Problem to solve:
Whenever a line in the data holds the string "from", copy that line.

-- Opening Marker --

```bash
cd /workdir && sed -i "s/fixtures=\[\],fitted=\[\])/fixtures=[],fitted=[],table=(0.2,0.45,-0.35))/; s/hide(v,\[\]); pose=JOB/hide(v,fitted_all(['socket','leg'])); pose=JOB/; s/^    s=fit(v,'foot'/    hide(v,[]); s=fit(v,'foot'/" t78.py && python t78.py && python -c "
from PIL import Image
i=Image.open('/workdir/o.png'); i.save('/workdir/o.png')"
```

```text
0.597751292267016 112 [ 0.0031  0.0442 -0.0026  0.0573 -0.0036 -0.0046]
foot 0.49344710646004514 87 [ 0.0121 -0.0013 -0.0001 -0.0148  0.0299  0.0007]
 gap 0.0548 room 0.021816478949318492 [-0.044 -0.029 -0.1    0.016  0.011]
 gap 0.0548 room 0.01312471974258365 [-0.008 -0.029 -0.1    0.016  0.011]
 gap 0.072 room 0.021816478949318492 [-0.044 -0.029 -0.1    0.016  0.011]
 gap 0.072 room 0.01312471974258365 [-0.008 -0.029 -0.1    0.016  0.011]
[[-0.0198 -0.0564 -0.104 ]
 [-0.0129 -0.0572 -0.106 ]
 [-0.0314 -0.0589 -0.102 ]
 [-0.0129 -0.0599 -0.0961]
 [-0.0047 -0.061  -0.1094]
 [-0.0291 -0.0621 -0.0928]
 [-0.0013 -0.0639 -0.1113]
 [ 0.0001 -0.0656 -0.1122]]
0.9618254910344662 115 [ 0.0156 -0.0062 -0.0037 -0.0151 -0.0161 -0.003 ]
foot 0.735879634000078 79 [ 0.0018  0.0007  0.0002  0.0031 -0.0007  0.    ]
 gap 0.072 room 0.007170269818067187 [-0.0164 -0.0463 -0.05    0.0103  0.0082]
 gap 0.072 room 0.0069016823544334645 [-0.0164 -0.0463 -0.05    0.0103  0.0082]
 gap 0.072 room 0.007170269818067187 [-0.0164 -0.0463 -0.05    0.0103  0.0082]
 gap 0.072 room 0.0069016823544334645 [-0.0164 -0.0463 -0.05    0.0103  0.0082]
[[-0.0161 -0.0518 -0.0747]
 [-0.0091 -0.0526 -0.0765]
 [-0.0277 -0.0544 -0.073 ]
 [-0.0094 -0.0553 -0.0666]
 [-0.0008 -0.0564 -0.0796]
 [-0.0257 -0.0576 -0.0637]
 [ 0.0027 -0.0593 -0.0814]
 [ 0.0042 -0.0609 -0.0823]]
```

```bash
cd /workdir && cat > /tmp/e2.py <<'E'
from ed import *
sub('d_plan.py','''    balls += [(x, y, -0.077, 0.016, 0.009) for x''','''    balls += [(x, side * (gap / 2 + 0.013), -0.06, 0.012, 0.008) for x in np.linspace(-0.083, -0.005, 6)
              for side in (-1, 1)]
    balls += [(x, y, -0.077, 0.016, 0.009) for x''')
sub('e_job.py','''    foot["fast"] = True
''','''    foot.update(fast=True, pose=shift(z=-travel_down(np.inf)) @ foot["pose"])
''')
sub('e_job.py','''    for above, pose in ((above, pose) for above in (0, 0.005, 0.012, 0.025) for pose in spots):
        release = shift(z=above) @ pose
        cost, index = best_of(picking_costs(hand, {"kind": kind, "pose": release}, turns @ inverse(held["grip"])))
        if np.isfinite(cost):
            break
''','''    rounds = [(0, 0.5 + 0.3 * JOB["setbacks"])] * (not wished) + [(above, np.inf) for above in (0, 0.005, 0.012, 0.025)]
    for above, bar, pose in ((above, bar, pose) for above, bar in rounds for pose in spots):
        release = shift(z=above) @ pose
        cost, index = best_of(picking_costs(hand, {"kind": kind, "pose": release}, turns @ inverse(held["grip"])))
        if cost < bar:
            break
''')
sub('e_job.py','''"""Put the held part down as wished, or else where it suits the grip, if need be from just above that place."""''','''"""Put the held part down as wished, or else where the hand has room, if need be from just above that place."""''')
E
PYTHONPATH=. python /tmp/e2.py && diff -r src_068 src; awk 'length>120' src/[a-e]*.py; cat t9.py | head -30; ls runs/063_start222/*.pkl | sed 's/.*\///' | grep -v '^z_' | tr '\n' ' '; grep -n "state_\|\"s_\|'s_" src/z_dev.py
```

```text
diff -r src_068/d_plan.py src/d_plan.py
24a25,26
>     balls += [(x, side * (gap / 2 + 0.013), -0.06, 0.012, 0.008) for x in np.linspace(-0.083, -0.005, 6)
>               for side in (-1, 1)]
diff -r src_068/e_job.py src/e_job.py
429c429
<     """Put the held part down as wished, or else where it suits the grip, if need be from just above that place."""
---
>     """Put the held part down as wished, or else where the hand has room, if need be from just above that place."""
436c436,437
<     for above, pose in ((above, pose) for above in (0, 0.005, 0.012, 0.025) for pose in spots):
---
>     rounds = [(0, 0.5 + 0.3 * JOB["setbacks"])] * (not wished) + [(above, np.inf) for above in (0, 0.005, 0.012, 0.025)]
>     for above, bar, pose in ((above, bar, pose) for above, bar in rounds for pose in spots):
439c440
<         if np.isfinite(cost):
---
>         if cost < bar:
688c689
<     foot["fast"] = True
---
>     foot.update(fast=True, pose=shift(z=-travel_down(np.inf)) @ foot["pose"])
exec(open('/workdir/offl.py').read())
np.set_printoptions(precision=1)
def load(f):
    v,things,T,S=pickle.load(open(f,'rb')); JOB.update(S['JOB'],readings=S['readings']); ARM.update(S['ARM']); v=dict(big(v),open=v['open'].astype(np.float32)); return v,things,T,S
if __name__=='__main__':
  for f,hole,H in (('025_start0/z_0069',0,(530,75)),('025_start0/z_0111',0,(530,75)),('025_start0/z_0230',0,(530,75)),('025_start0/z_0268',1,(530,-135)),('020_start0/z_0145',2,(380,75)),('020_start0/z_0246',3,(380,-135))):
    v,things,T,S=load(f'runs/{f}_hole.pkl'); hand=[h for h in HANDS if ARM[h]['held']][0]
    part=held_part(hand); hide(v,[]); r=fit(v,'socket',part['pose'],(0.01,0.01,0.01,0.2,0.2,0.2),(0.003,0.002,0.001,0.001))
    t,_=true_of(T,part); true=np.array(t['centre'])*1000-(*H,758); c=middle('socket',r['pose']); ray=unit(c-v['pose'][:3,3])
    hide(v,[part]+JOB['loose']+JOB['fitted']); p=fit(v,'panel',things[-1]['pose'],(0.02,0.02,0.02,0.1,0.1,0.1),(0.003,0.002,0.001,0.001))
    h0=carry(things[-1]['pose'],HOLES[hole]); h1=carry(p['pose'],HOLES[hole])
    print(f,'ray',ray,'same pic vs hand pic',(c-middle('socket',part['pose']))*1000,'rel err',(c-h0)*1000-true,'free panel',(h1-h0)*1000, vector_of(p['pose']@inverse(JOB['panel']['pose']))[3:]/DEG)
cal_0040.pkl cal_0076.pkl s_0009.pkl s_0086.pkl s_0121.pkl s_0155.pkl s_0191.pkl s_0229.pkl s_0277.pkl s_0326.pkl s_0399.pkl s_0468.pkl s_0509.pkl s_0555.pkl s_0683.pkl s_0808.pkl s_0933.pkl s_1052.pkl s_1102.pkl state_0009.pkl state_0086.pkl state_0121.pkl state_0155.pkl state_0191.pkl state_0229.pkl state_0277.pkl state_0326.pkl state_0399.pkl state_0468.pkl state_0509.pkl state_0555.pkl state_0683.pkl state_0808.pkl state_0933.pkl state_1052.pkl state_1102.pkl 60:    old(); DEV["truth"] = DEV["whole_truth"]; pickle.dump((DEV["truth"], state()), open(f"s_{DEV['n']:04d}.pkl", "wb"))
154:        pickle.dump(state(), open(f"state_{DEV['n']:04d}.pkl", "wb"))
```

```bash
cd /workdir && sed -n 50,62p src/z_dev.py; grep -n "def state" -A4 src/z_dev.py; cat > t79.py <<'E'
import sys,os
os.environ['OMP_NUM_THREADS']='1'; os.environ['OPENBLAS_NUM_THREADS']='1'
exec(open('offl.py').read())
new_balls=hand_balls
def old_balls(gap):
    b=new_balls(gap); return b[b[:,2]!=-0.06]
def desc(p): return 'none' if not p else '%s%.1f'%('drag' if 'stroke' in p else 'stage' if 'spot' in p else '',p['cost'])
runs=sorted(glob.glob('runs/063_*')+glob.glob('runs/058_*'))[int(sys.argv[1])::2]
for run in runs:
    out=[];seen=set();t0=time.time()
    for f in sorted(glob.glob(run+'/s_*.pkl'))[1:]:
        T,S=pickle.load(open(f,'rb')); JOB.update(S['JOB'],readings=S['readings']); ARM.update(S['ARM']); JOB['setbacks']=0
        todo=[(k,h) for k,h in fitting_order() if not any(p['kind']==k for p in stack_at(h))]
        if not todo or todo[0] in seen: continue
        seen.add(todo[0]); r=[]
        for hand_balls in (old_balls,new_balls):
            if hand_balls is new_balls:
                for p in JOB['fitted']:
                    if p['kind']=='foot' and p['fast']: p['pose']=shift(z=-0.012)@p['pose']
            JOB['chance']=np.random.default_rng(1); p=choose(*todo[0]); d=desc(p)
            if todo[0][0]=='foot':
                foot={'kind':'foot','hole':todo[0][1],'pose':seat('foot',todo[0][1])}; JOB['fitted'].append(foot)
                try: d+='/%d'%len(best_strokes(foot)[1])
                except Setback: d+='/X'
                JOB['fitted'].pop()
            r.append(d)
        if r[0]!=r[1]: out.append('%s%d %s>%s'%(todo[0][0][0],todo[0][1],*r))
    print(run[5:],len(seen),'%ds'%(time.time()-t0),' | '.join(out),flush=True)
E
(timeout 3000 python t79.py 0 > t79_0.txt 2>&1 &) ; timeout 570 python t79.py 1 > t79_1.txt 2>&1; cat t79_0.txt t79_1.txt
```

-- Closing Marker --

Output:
from PIL import Image
from ed import *
sub('e_job.py','''"""Put the held part down as wished, or else where it suits the grip, if need be from just above that place."""''','''"""Put the held part down as wished, or else where the hand has room, if need be from just above that place."""''')
<     """Put the held part down as wished, or else where it suits the grip, if need be from just above that place."""
>     """Put the held part down as wished, or else where the hand has room, if need be from just above that place."""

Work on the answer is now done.